* Порывы дыма. Думаешь, вот сейчас он наберется сил, подымется к тучам, но он остается здесь, тяжелый, рваный, а потом ложится на землю.
28 января. Сделать доклад о боге с туманными картинами.
30 января. Народный театр. Научите сначала народ смеяться и плакать: он то и дело ошибается.
* Только сегодня я по-настоящему смотрю на Париж.
Целых двадцать лет я его не видел. Был слишком честолюбив. Читал, но только книги.
А сейчас останавливаюсь перед Лувром, перед церковью где-нибудь на углу улицы и говорю: «Как это чудесно!»
О чем я думал, прежде чем глаза мои открылись?
Все мне в тебе нравится: твои памятники, розовые облака твоих закатов, и петухи, и курочки на набережных.
Я был студентом. Я тогда что-то записывал, а этим вечером я впервые с удовольствием брожу по Латинскому кварталу.
Какой-то господинчик, очень шикарный, очень богатый, представитель светского общества глупцов, в цилиндре, держит за поводок диковинную собачонку, а та налегает на ошейник, тянет за собой хозяина, словно он слепой и параличный.
31 января. Кончик ветви устремляется вслед за вспорхнувшей с него птицей.
* Гений в отношении таланта, возможно, то же самое, что инстинкт в отношении разума.
* Баррес входит в книжный магазин Флури. Только что вышло его «Путешествие в Спарту».
Пожимаем друг другу руки. Его улыбка тут же гаснет, в сущности, это только милая приманка, за которой скрывается его высокомерный нрав: дескать, я улыбаюсь, но это вовсе не значит, что я вам ровня и что вы можете класть ноги на стол.
Его сопровождает какой-то господинчик с бритой вульгарной физиономией, не то его слуга, не то секретарь, не то лучший друг.
Все также смущенно (смущен и я) он разглядывает свою книгу. А я ищу слова. Нет! Не могу я поздравлять его с его Академией.
Протягиваю ему экземпляр его книги.
— Вы должны, — говорю я, — надписать ее мне.
— Я вам ее пришлю.
— Зачем же! Я уже ее купил.
И верно, я только что заплатил за один экземпляр.
— В таком случае, — говорит Баррес, — я вам пришлю какую-нибудь из прежних своих книжек. Вы по-прежнему живете в деревне?
— Нет. Живу все там же, улица Роше, сорок четыре.
— Ах да. Вечный адрес.
Он присаживается, пишет что-то на книге, а я не смотрю в его сторону.

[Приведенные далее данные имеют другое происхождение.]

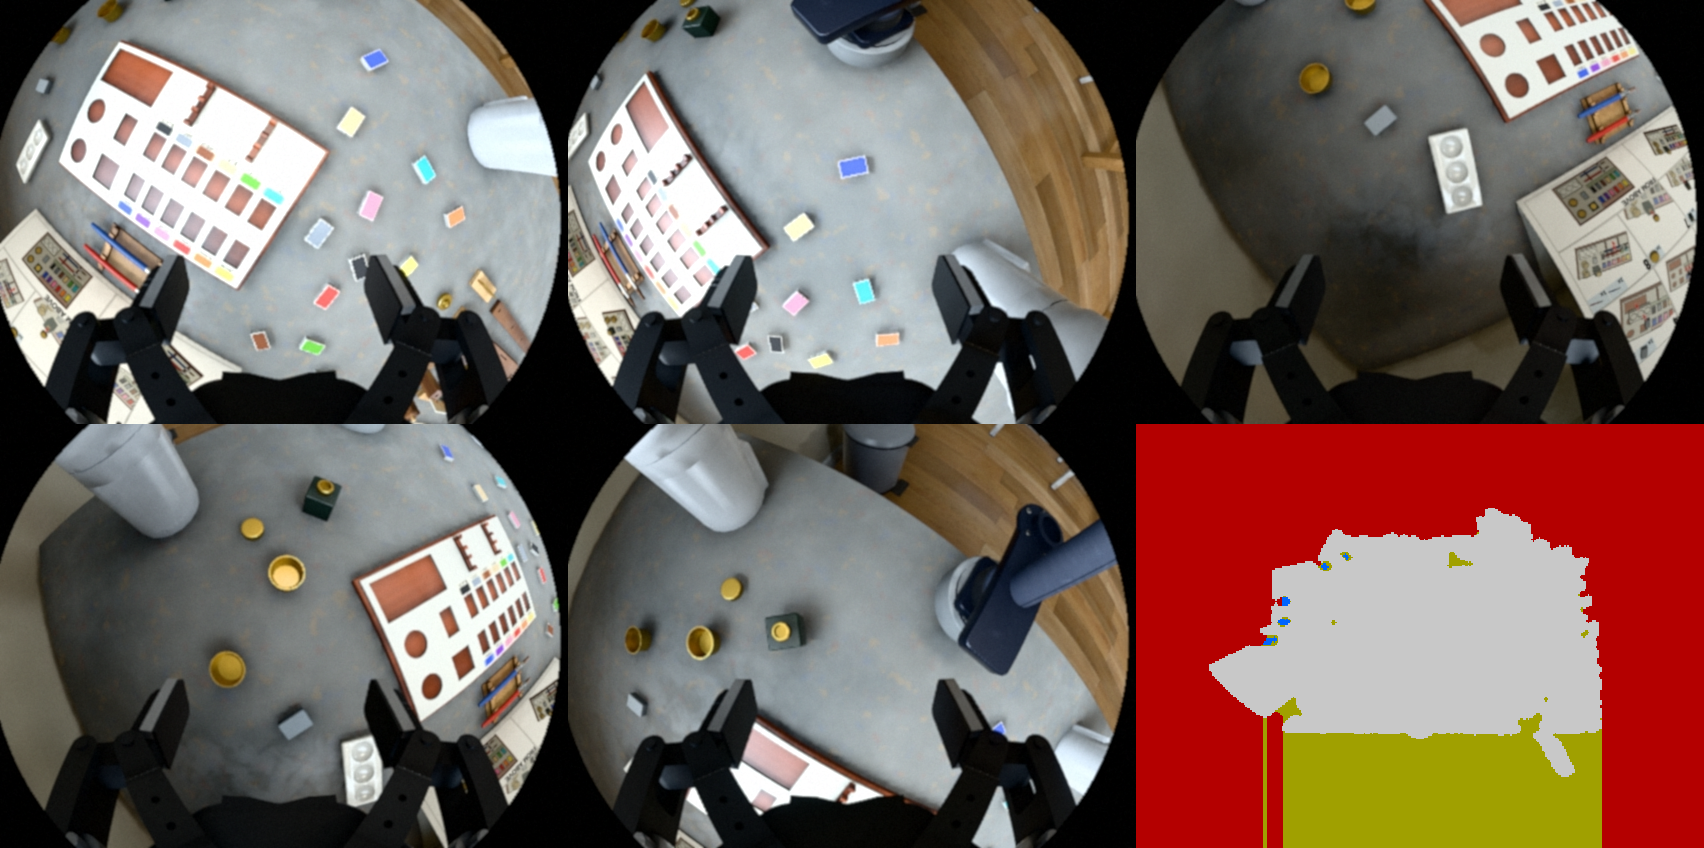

Потом, после восклицания: «Ну вот!» — машинального подергивания плечами, молодой бог, избалованный и равнодушный, протягивает мне руку и уходит.
На книге написано: «Жюлю Ренару от друга». Нет уж! Я им восхищаюсь, дивлюсь ему, возможно, и он не отказывает мне в таланте, но мы с ним не друзья.
1 февраля. В тени всякого знаменитого человека всегда есть женщина, которая страдает.
9 февраля. Театр. У Гитри. Все эти лица, когда на них смотришь со сцены! Похоже, что люди по шею сидят в бассейне и от тесноты не могут даже плавать.
* Для того чтобы писать пьесы, нужно быть энтузиастом лжи.
9 февраля. В Шомо.
Филипп чистит бобы и считает их, чтобы в конце концов сказать, что всем хватит. Отсчитав сотню, откладывает один боб в сторону.
Он все время гладит кошку.
Встает он в шесть часов, в восемь ложится.
Его уши: две половинки абрикоса, изъеденного осами.
На дороге никого — один лишь дорожный рабочий.
Я осматриваюсь кругом и говорю Маринетте:
— Какая тут кровавая тоска.
— Почему «кровавая»?
Плуг — огромная раненая птица, которую лошади волокут боком по земле.
10 февраля. Зеленые воды памяти, поглощающие все. Необходимо взбаламутить воду. И что-то непременно всплывет.
* У него не осталось ни гроша. Из снобизма он продал отцовскую аптеку и ухлопал все деньги на свою усадьбу. Жена выписывала из Парижа парикмахера. Сейчас он ищет места за двести франков в месяц; но по-прежнему продолжает завтракать в самых шикарных ресторанах и курит самые дорогие сигары. Одно только изменилось: теперь за него платят друзья.
* Вообразите восхищение человека, который в наши дни увидел бы впервые розу! Он старался бы найти для нее самое необыкновенное имя.
* Онорина. Смерть словно говорит: «Никогда она ничем не болела. Не так-то легко будет ее заполучить. Не знаю, с какого конца за нее взяться».
* — А вы не можете сказать, какого цвета у меня было платье при нашей первой встрече?